Seringkali konflik membuat sudut pandang kita menjadi sempit dan sepihak. Karena itu penting untuk kita selalu berusaha untuk mengerti sudut pandang orang yang sedang berkonflik dengan kita; dan bahkan berusaha melihat dari “bird eye” sehingga kita dapat melihat gambar besarnya. Seringkali kalau kita bisa “keluar” dari medan pertempuran, lalu melihat dari sudut pandang yang luas, kita akan melihat konflik yang sedang dihadapi dengan cara yang berbeda. Tiba-tiba apa yang tadinya menjadi “masalah besar” — seolah hidup kita dan masa depan kita dipertaruhkan di sana — kemudian kita sadar bahwa itu sebenarnya tidak perlu dibesar-besarkan. Apa yang sepertinya “jalan buntu” tapi kemudian kita bisa melihat banyak option yang bisa membuat semua orang mengalami win-win solution.

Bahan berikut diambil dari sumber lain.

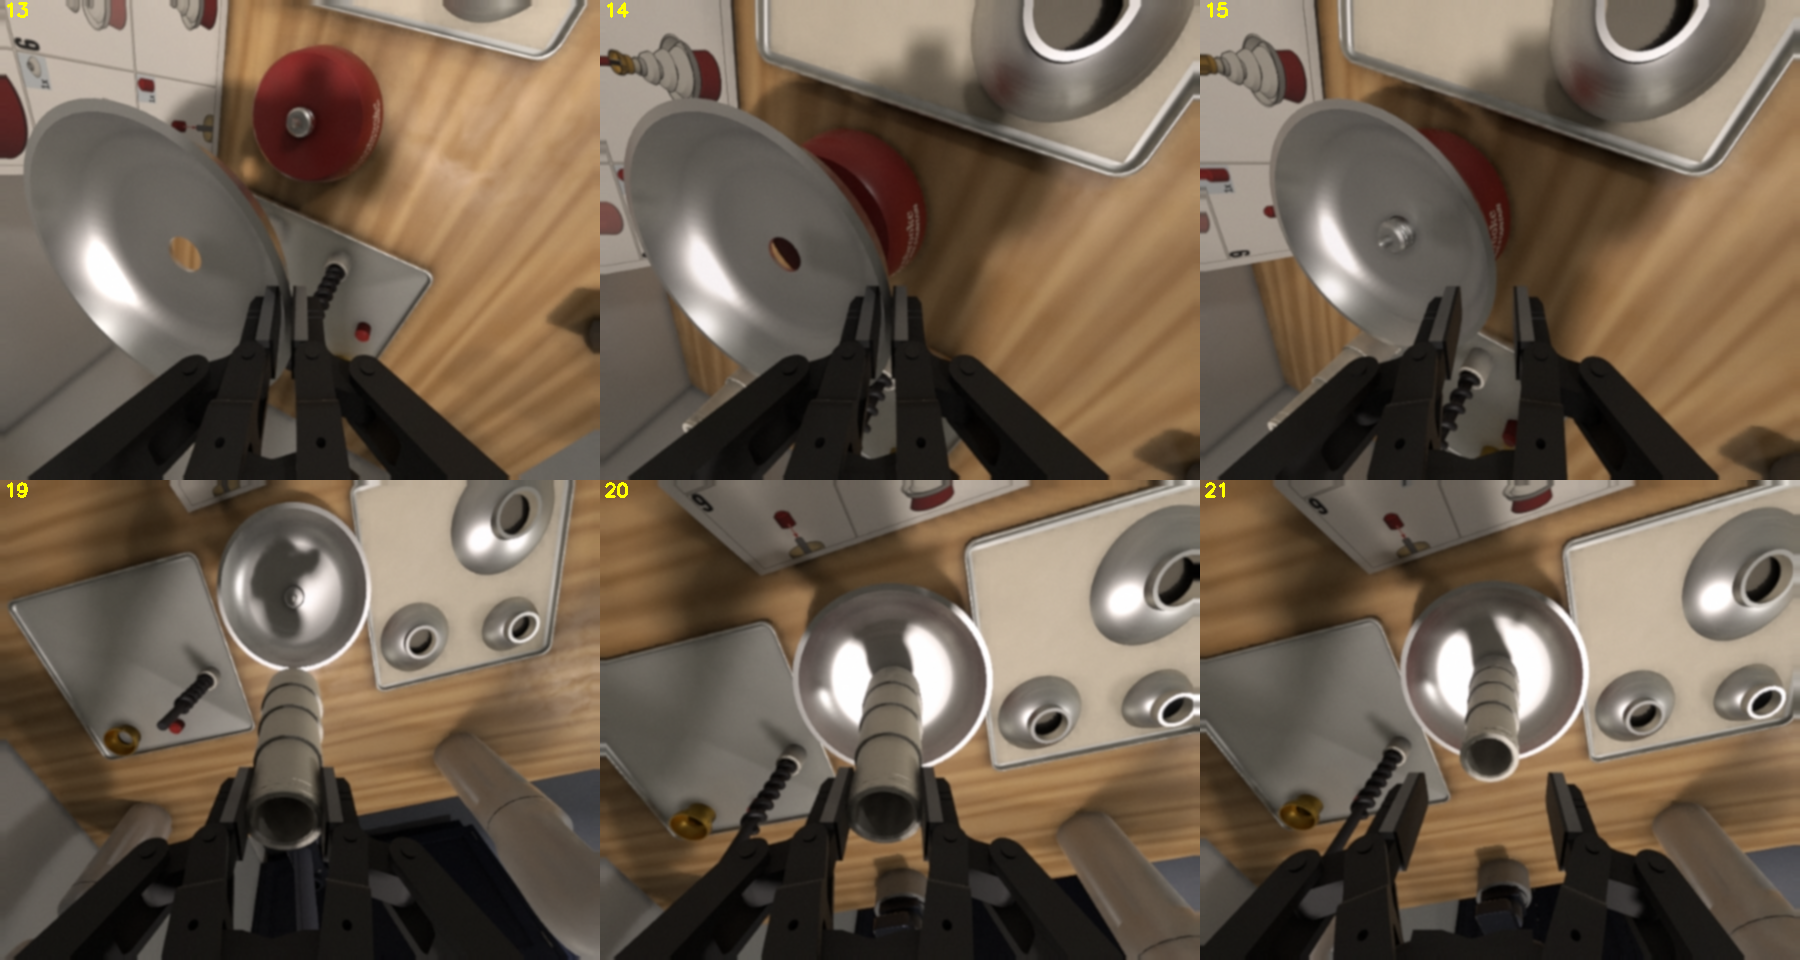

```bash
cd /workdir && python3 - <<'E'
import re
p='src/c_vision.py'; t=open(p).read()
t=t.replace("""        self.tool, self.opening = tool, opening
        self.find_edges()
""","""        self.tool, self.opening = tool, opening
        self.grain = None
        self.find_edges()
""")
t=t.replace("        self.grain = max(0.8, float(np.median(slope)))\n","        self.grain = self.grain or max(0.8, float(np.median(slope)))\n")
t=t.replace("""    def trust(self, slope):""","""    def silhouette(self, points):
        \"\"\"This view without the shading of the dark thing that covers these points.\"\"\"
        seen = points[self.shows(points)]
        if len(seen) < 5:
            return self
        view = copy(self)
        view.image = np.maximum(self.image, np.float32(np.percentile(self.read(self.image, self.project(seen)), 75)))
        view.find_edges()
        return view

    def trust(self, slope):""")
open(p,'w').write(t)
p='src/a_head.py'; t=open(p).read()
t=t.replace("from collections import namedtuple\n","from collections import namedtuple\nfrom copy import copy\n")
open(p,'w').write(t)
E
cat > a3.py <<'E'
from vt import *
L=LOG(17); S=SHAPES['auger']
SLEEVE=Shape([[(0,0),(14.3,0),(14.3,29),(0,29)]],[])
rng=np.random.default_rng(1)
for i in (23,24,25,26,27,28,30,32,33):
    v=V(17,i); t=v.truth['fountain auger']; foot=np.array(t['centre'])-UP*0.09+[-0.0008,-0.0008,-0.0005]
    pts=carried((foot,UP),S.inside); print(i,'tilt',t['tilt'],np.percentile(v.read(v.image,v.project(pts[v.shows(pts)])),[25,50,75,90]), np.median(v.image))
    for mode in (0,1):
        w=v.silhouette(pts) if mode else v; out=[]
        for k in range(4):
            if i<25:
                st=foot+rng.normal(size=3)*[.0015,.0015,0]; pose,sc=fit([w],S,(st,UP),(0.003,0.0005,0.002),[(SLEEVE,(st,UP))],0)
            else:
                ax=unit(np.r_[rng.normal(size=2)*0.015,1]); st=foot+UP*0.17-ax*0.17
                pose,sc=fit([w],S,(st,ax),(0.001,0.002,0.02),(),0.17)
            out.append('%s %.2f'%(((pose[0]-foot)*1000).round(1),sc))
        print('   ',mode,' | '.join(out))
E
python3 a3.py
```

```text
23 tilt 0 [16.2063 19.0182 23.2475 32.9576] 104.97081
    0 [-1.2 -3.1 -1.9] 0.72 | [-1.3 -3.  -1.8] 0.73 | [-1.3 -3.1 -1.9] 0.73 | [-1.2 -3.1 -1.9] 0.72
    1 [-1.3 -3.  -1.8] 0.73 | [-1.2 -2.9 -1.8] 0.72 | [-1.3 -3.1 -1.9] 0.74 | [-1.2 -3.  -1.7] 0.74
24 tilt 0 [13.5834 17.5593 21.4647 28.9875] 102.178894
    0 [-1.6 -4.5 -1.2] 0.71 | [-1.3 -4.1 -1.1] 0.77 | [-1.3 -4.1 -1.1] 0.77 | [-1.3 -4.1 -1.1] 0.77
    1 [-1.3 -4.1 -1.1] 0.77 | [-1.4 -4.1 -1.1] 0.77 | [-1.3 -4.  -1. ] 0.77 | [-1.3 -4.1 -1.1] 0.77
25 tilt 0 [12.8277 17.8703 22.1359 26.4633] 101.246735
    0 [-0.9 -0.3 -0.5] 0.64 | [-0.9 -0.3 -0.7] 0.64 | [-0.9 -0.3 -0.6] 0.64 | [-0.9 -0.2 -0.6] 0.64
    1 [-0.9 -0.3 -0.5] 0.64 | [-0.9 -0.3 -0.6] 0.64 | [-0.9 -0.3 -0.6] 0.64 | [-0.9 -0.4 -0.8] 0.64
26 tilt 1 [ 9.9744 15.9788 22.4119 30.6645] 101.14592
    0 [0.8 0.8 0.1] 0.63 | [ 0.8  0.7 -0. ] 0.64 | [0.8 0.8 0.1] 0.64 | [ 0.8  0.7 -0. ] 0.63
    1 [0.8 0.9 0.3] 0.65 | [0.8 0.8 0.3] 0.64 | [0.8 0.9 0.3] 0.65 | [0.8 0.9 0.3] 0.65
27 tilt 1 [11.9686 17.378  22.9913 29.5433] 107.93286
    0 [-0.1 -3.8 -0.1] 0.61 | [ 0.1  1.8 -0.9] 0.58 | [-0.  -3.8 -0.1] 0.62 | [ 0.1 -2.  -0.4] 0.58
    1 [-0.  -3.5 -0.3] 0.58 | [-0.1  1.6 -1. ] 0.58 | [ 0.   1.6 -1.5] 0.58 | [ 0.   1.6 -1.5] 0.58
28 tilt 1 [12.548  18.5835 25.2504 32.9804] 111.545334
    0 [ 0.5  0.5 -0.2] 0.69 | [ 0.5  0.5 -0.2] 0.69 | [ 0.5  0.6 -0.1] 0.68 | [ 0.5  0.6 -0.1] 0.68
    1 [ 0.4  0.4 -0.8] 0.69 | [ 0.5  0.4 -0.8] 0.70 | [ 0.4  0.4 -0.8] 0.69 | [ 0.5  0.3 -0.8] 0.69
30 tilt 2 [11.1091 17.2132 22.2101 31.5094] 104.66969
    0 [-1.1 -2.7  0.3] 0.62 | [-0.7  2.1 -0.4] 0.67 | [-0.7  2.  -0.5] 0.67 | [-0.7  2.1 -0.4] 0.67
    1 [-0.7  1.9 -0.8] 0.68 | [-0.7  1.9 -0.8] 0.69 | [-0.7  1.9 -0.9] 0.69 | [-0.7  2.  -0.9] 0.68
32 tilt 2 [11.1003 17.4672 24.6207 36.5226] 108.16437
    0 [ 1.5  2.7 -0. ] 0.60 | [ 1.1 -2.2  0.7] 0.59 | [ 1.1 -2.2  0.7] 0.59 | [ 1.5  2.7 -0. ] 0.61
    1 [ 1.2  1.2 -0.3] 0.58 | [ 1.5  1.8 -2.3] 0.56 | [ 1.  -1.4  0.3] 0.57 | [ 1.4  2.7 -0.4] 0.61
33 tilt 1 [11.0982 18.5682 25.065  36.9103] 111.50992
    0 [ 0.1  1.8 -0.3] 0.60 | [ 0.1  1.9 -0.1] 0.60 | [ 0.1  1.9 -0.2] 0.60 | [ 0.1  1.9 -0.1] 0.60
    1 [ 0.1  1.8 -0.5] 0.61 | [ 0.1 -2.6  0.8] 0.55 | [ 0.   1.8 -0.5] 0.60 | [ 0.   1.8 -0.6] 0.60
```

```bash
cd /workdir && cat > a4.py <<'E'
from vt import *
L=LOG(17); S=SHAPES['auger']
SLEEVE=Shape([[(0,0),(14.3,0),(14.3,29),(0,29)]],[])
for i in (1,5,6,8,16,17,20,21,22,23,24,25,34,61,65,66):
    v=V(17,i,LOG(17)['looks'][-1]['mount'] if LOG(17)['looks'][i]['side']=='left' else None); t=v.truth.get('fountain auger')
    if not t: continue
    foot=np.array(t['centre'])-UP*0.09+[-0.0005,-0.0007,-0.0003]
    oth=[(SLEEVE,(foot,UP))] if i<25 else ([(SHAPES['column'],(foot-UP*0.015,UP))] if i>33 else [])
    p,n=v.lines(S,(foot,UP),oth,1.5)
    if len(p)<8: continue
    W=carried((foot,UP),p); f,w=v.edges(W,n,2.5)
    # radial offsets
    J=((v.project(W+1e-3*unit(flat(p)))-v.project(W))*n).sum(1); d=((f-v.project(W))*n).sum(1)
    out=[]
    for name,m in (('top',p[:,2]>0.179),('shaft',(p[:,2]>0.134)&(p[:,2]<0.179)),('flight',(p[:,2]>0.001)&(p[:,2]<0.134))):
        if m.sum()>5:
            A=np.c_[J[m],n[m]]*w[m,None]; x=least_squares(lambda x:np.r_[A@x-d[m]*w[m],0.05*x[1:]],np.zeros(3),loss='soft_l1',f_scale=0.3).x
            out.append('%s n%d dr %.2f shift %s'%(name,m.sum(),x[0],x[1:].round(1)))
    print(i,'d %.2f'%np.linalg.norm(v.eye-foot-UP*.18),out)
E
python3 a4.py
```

#3. SELALU MENGUTAMAKAN KEBENARAN
Saya belajar bahwa hal terbaik dalam konflik adalah kebenaran, yaitu dengan jujur membuka semua data dan fakta. Ini tidak mudah, karena budaya kita cenderung untuk “menghindari konflik” dengan menutup-tutupi masalah, menghindari untuk mempermalukan seseorang dll. Tapi seringkali perilaku seperti ini tidak menyelesaikan masalah, hanya menurunkan ketegangan dan menunda masalah. Saya belajar bahwa dalam konflik paling baik adalah kejujuran dan kebenaran.
#4. KETERBUKAAN PIKIRAN
Konflik akan mudah diselesaikan ketika kita belajar memiliki pikiran yag terbuka, sehingga lebih mudah menerima pilihan-pilihan secara obyektif, dan tidak hanya terpaku pada pikiran kita sendiri.
#5. KERENDAHAN HATI
Konflik paling sulit diselesaikan ketika sudah melibatkan “gengsi.” Artinya bukan lalgi mencari penyelesaian tetapi lebih kepada tidak mau mengalah, mempertahankan harga diri dan mau menang sendiri. Belajar untuk memiliki kerendahan diri menerima pendapat orang, mau mengakui kesalahan kita dan terbuka untuk peyelesaian walaupun tidak selalu seperti yang kita inginkan.